One topic I found particularly profound was her decision to not wear a prosthetic bra. I remember my Mom going into Nordstrom to get fitted after she had her mastectomy. Her goal, as so many women understandably and rightfully choose to do, was to make herself as physically whole as she could. I saw it as the steps to normalcy, neither right nor wrong, just a personal decision that I commend her for. She didn't avoid the conversation of cancer, she wore her colorful head wraps and sometimes just her bare beautiful head with a state of acceptance. An acceptance that said "I am not just my cancer...now how are you?".
Lorde's approach was different, a different kind of strength.
“Prosthesis offers the empty comfort of ‘Nobody will know the difference.’ But it is that very difference which I wish to affirm, because I have lived it, and survived it, and wish to share that strength with other women.
If we are to translate the silence surrounding breast cancer into language and action against this scourge, then the first step is that women with mastectomies must become visible to each other.”
What I take from Lorde's words is that the prosthesis is there to fill a void, but the void is best left empty so as to acknowledge the existence of the struggle. In so doing, the story of a woman battling cancer can be known without mystery, shame, or fear.
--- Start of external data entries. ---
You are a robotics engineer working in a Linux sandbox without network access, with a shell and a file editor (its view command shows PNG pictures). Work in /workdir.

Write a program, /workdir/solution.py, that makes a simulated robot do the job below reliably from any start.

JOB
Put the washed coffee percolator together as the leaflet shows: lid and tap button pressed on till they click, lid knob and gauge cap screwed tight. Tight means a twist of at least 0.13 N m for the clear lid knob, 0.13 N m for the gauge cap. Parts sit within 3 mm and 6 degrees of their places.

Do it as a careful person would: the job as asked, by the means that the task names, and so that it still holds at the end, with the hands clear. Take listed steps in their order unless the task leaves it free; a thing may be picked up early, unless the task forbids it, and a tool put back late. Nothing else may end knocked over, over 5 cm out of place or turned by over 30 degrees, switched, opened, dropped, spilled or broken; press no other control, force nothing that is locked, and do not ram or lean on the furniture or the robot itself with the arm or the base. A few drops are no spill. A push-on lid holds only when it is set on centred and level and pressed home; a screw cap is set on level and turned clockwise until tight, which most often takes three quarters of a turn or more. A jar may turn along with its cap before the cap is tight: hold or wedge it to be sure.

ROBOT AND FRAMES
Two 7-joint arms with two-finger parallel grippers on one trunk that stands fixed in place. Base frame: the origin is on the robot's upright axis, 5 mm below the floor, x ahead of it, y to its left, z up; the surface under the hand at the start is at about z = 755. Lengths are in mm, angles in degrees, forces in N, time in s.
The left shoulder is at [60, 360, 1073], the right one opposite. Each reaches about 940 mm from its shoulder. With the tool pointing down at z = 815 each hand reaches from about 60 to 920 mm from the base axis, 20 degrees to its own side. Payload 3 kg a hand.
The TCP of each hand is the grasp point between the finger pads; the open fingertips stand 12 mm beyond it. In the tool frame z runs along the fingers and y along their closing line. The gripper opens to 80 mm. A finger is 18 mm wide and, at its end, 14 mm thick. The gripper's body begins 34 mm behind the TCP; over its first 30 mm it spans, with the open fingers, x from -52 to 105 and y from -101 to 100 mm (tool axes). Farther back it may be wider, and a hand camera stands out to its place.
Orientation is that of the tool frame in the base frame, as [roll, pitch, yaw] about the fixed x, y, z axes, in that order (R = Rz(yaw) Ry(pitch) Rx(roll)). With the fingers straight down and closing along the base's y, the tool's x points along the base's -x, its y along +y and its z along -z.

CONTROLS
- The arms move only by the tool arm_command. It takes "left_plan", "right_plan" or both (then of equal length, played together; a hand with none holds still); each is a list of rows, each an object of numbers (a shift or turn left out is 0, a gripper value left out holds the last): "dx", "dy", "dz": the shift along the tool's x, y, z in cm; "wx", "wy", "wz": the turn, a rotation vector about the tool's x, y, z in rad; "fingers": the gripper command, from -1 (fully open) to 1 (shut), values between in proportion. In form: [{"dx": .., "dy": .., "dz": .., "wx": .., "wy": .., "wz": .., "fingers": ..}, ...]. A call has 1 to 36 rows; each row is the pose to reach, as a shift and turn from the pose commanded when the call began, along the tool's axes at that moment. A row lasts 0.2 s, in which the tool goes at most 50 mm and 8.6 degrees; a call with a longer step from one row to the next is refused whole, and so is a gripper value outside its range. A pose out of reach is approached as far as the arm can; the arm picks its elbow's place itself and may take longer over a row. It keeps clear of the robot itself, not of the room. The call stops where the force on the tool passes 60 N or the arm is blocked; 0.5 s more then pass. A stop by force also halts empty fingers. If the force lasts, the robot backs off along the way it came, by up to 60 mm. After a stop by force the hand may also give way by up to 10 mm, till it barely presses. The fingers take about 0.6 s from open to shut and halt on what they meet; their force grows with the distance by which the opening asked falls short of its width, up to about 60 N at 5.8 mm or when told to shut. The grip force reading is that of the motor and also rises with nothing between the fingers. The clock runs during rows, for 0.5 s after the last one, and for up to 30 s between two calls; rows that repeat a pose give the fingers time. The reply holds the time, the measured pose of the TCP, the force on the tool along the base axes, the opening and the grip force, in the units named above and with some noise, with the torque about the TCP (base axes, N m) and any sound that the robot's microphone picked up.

It's ultimately a very personal decision that should not be judged, but I appreciate her perspective. Many of her entries speak of exhaustion, insecurity, and fear, but she continued on. I saw a form of resistance in her entries, a claim of ownership over her life in face of so much physical beating from the cancer. I truly admire it.
what i'm thankful for
I first think of activism. If my actions reflect my words, then my passion for social activism is far less than I claim. If I were more passionate, I would take more action...I would call my state representatives, participate in events that spread awareness, and volunteer. Yet, I don't. Reading Lorde's work and reflecting on the current state of our country, the answer is painfully simple. I'm afraid.
Afraid to speak up, afraid I might look a fool because my understanding of an issue is minimal, afraid to risk things because comfort is just so damn comforting. Plant your thoughts on the internet and you are vulnerable, privy not just to opposition, but to malicious judgment. Am I willing to risk comfort and familiarity to stretch my voice?
Lorde's work inspires me to. A firm but encouraging grip of my chin to remind me that I am a part of this world. And that I have two options; I can either disconnect myself to my own small corner, shallowly determined to do something about the injustice I witness (yet so easily return to my habits) OR I can be an active member, risk the comfort, and cultivate my own empowerment as a Interior Designer-Writer-German-African American Woman.
"When we speak we are afraid our words will not be heard or welcomed. But when we are silent, we are still afraid. So it is better to speak."
So, I'm thankful to Audre Lorde for being willing to bare her soul, for using her immense creativity and intellect to affect the damaging constructs of American society during her life. And not only that, but bare her soul to the struggles she faced. Struggles we all face, often different, yet often alike in their pain. She passed away in 1992, but her message lives on just as relentlessly.
I can only imagine Lorde would have walked the streets with us on Saturday in the Women's March, would continue to go to battle through her poetry, prose, and powerful spirit. May all of us, men and women alike, strive to live our lives as warrior poets. May we use our voices, our talents, and gifts, which we all possess, to bolster connection and dismantle injustice. One cry and step at a time.